Speaking ahead of a meeting of federal, state, and territory attorneys-general today, Ms Rowland said abusers were “shopping around” childcare centres to bypass existing background checks. Currently, bans imposed in one state do not automatically apply nationwide.
“This is clearly unacceptable,” Ms Rowland told the ABC. “We need a system where if you are banned in one jurisdiction, you are banned in all. But different state laws, complex IT systems, and fragmented regulations mean this won’t be fixed overnight.”
The urgent talks come a month after the arrest of Melbourne childcare worker Joshua Dale Brown, who faces more than 70 charges linked to alleged abuse at a Point Cook centre. Recent revelations have also shown that a Victorian childcare worker kept his Working With Children Check despite being sacked for sexual misconduct in 2020 and banned from the sector in 2024.
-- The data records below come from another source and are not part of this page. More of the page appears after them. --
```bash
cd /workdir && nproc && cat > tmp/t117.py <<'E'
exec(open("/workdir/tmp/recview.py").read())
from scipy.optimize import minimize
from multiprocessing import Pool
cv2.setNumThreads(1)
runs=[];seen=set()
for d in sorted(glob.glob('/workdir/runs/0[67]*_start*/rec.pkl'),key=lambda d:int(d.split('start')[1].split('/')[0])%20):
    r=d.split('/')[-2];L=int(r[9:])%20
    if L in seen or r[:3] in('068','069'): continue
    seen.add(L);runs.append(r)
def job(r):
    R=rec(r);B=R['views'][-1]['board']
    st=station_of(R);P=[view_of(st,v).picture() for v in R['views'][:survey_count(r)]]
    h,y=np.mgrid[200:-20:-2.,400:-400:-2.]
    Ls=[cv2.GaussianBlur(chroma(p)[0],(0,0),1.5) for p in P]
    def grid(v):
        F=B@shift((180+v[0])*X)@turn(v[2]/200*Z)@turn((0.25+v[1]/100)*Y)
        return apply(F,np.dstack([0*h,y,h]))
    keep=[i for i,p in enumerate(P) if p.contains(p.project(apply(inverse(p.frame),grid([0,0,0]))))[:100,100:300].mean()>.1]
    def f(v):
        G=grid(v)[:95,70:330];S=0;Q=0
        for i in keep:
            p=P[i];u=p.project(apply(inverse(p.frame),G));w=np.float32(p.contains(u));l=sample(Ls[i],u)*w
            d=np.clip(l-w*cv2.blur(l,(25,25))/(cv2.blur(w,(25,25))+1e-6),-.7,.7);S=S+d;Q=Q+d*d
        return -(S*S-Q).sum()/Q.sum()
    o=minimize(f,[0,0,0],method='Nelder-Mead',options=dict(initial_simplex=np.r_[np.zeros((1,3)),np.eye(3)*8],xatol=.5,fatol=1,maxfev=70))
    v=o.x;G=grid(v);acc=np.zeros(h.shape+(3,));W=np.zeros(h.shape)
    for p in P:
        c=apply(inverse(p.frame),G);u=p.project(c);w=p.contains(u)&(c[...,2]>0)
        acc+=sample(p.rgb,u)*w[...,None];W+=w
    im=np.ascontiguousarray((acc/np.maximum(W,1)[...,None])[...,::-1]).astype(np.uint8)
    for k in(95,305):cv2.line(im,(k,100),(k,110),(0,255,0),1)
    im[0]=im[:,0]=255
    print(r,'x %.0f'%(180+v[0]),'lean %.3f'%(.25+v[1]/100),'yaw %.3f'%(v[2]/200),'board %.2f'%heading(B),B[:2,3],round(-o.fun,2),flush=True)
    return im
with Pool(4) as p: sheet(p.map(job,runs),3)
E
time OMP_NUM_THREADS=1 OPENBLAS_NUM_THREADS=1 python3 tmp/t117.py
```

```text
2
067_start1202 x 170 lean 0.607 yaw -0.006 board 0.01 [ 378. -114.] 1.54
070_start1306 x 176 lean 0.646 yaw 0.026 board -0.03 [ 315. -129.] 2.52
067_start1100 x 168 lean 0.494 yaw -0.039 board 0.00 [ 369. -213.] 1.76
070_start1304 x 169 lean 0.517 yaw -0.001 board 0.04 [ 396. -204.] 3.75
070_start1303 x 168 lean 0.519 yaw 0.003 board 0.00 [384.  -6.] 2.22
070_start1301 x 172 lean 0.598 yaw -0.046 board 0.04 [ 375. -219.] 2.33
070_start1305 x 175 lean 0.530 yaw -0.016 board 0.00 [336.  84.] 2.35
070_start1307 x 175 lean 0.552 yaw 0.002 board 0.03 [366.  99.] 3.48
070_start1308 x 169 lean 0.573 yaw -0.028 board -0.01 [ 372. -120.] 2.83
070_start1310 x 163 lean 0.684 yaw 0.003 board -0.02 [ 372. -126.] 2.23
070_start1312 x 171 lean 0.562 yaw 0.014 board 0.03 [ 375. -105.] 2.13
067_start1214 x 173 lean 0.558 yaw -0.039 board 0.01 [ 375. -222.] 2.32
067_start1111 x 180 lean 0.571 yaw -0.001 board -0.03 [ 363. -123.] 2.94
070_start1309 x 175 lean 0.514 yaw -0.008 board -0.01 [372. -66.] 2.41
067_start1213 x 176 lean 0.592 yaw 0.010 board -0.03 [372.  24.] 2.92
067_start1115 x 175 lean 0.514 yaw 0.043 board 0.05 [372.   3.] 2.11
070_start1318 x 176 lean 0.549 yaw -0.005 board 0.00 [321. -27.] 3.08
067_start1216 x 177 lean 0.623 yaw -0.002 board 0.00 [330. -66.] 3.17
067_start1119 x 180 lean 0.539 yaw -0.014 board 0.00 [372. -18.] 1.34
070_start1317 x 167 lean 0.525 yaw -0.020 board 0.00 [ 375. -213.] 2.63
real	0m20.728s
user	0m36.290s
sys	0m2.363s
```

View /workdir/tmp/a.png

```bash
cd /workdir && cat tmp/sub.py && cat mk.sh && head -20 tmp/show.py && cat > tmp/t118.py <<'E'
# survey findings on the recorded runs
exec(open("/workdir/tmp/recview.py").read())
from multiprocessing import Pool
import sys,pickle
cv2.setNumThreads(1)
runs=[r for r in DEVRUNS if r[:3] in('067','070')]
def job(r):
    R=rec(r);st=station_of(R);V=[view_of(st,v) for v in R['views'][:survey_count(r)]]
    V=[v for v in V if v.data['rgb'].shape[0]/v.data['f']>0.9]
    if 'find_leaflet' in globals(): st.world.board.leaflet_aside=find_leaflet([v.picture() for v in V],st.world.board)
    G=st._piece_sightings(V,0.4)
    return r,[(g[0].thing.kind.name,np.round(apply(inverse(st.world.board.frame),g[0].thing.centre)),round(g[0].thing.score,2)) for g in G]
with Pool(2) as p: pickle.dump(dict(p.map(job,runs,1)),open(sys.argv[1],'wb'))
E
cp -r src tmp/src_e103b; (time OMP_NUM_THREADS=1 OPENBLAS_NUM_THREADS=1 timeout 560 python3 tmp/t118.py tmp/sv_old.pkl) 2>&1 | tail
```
Prime Minister Anthony Albanese described the situation as “hopeless,” saying governments should have acted earlier.
The Royal Commission into Institutional Responses to Child Sexual Abuse recommended a national Working With Children Check a decade ago, but the gap remains. Ms Rowland said Labor began work on reforms last term after the case of convicted paedophile Ashley Paul Griffith in 2022.
Friday’s meeting will consider both immediate measures—such as continuous monitoring and information sharing—and longer-term reforms to lift standards for excluding unsuitable workers. Ms Rowland stressed that while 12 months is a long time, the changes must be done properly to protect children nationwide.